Sunrise Tour without Sun.
Trip Start
Dec 22, 2006
1
64
97
Trip End
Feb 10, 2008
So, the plan was to wake up on May 2, 2007 and meet up with the guides for the tour of Tikal. We had made every preparation to get up on time; we packed a bag, prepared snacks and bottled water for the day, laid out our clothes and even set two alarm clocks. The night was quiet at the campground and we slept soundly. At the early waking hour of 4:15am the alarm went off. Michael instinctively grabbed the alarm clock above his head and turned it off, however the sounds of a digital alarm kept going. Geraldine then grabbed the watch and turned off its alarm. The quiet peace was restored in the van and both of us rolled over to rest our eyes a little longer before we had to get up. What felt like seconds later, Geraldine sprung to her feet and announced that it was 4:45 am and we were officially late for our rendezvous with the guide for the sunset tour. Michael quickly put on some clothes and threw all the pre-prepared goods into the bag and ran to the meeting point at the main Information Booth. Thankfully, the tour group was running behind schedule and had not arrived at the meeting point yet. Michael waited while Geraldine was back at the van scrambling to get the last few things together, which included the most important item, the camera.
Seconds after Geraldine arrived at the Information Booth the tour group pulled up. To be honest, we were a bit optimistic in our view of the Sunrise Tour expecting a small group of 4 to 6 people and a guide. Needless to say, we were absolutely blown away that there was a full bus of 28 people and two mini buses as well.
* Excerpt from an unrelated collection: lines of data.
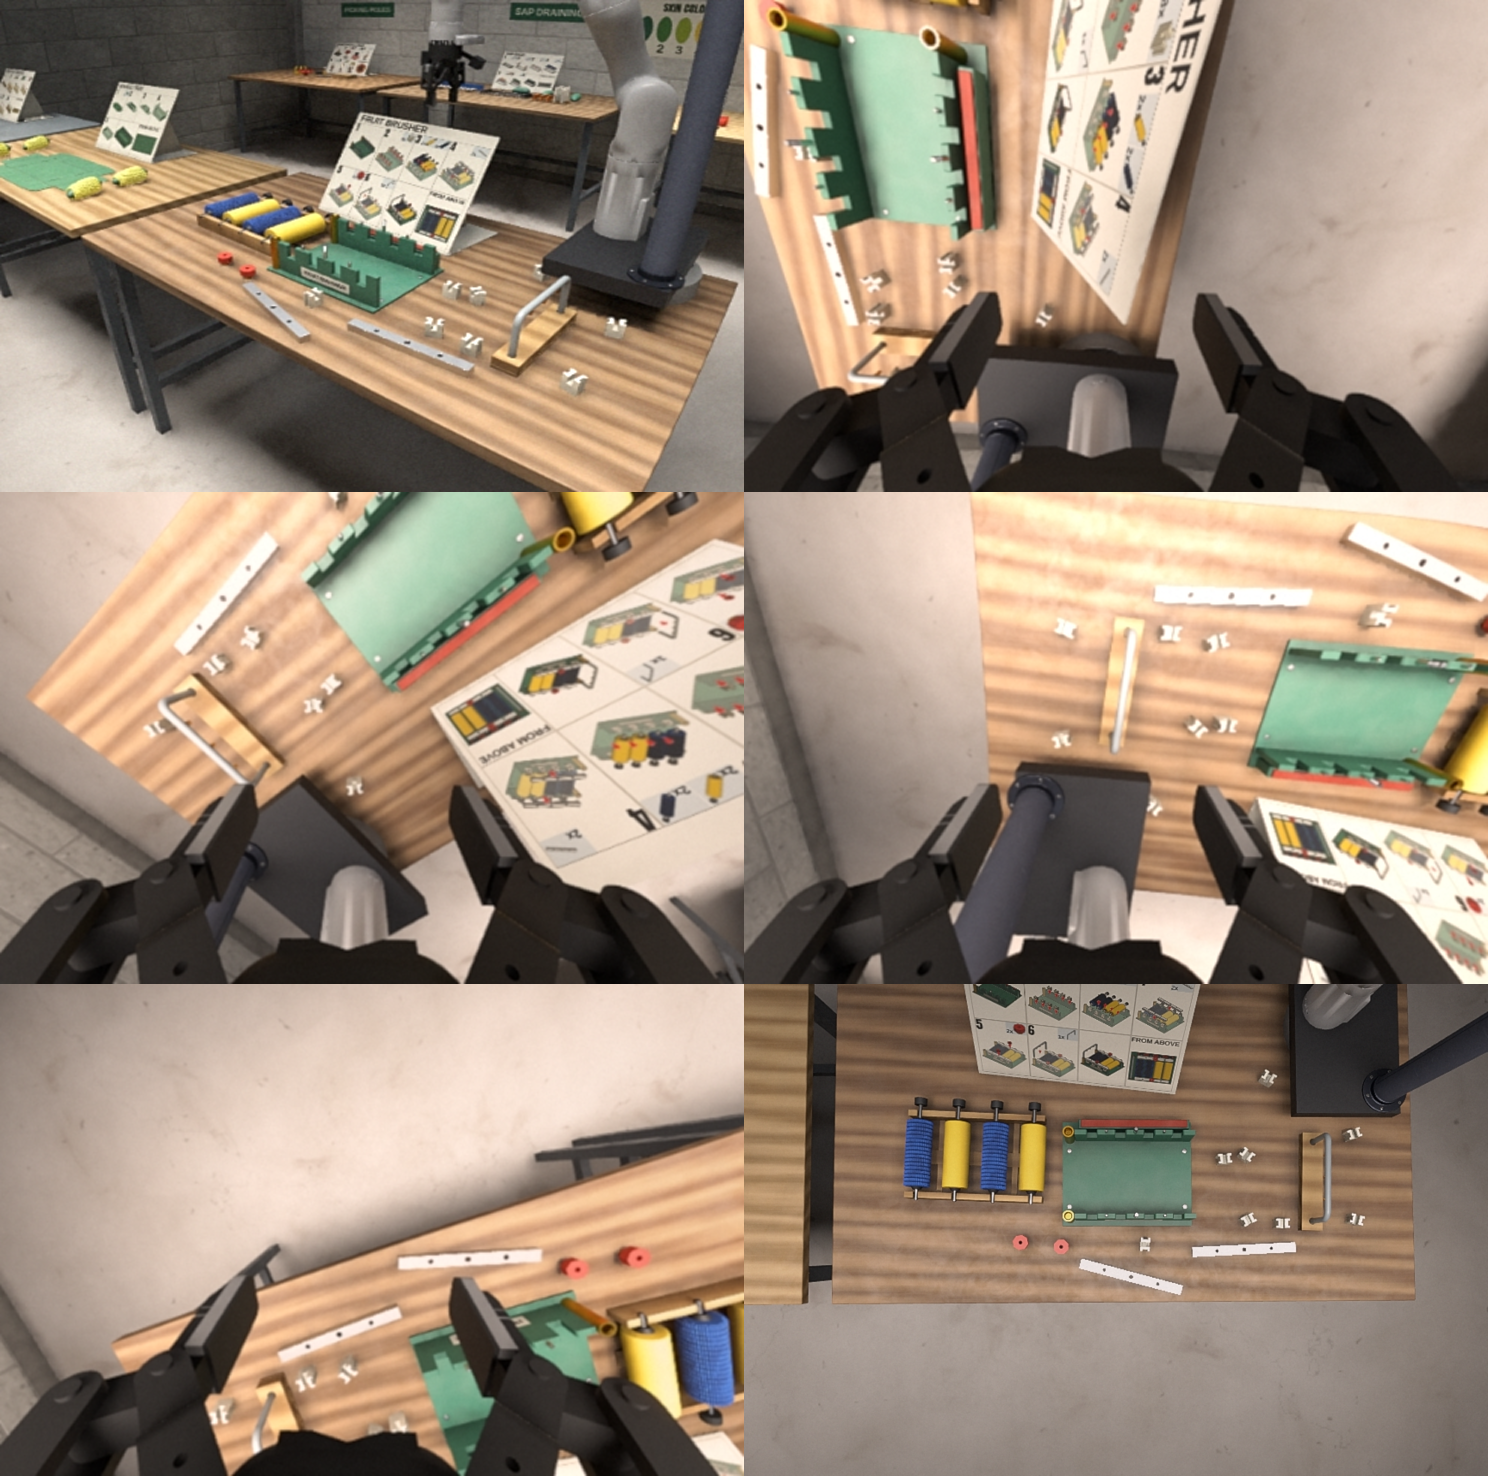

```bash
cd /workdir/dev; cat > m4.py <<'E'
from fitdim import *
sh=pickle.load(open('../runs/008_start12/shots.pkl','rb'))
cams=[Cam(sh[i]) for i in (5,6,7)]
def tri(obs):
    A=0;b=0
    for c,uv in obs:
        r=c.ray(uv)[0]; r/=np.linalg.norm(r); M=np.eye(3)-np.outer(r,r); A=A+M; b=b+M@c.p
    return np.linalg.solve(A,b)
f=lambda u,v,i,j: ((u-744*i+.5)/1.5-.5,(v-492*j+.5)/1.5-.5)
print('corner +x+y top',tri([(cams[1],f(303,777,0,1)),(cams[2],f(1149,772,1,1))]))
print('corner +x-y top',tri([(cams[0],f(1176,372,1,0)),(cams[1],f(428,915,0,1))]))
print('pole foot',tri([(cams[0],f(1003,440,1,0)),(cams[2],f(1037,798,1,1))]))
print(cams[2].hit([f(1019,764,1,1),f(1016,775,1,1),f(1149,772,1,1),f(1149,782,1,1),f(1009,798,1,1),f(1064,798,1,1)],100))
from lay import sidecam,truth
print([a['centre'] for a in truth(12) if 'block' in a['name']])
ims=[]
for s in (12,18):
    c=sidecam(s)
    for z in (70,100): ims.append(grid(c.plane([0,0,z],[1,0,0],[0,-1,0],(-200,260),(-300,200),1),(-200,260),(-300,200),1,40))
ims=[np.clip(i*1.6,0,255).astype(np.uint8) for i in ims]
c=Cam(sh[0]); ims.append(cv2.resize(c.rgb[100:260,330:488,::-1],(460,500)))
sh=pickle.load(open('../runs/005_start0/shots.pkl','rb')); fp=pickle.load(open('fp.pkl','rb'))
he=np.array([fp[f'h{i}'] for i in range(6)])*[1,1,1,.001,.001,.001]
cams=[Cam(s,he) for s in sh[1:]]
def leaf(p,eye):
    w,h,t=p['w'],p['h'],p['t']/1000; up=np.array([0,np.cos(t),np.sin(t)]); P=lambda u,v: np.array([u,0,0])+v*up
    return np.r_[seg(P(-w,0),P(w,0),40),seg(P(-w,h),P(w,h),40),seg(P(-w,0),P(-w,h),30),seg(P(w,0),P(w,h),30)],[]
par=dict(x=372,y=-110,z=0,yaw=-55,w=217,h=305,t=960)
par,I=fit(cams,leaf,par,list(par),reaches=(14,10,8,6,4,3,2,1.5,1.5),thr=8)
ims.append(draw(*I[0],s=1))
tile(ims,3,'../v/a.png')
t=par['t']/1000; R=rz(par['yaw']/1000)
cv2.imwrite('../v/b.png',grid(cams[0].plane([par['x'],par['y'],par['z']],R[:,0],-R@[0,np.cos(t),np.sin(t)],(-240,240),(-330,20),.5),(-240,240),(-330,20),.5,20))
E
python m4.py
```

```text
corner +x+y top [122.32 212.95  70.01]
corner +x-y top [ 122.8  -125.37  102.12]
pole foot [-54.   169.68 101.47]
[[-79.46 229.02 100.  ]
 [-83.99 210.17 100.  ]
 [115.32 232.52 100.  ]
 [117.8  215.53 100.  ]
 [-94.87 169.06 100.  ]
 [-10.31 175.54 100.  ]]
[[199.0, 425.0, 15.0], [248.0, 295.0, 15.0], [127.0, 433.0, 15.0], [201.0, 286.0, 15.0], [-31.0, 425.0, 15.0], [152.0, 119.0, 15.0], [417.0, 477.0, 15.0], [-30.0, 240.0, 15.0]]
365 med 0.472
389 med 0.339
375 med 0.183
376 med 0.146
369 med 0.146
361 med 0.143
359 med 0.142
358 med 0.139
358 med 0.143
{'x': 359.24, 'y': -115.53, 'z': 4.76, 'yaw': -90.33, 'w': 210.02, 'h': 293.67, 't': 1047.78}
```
This was one rather large group and we could taste our displeasure. The guide was Luis Antonio Oliveros from Luis' Tours. As the story goes, Luis has worked at the park for 20 plus years. He started working on the grounds crew, moved into security where he learned to speak English before the finally traded in his uniform to work as a guide for tourists. Luis was well spoken with a mixed English accent. It was compilation of British and Australian with a southern Texas drawl. It was interesting to listen to. After being greeted by Luis and mounting the bus we were told that because the entire tour was behind schedule, the 20 minute morning hike was going to be skipped and the bus would take us right to the base of Temple IV. Everyone on the bus was very pleased to avoid unnecessary exercise at 5:00am. We chatted to some of the other passengers and learned that they had been up since 3:00am when the bus picked them up in Flores, a nearby town. From there, the bus made it rounds between Flores and Tikal picking up passengers at various hostels, inns and hotels. We seemed to have had the best deal of meeting them right at the park.
As we started to make our way to descend Temple IV, the fog lifted slightly so that we could see the outlines of other structures in the distance.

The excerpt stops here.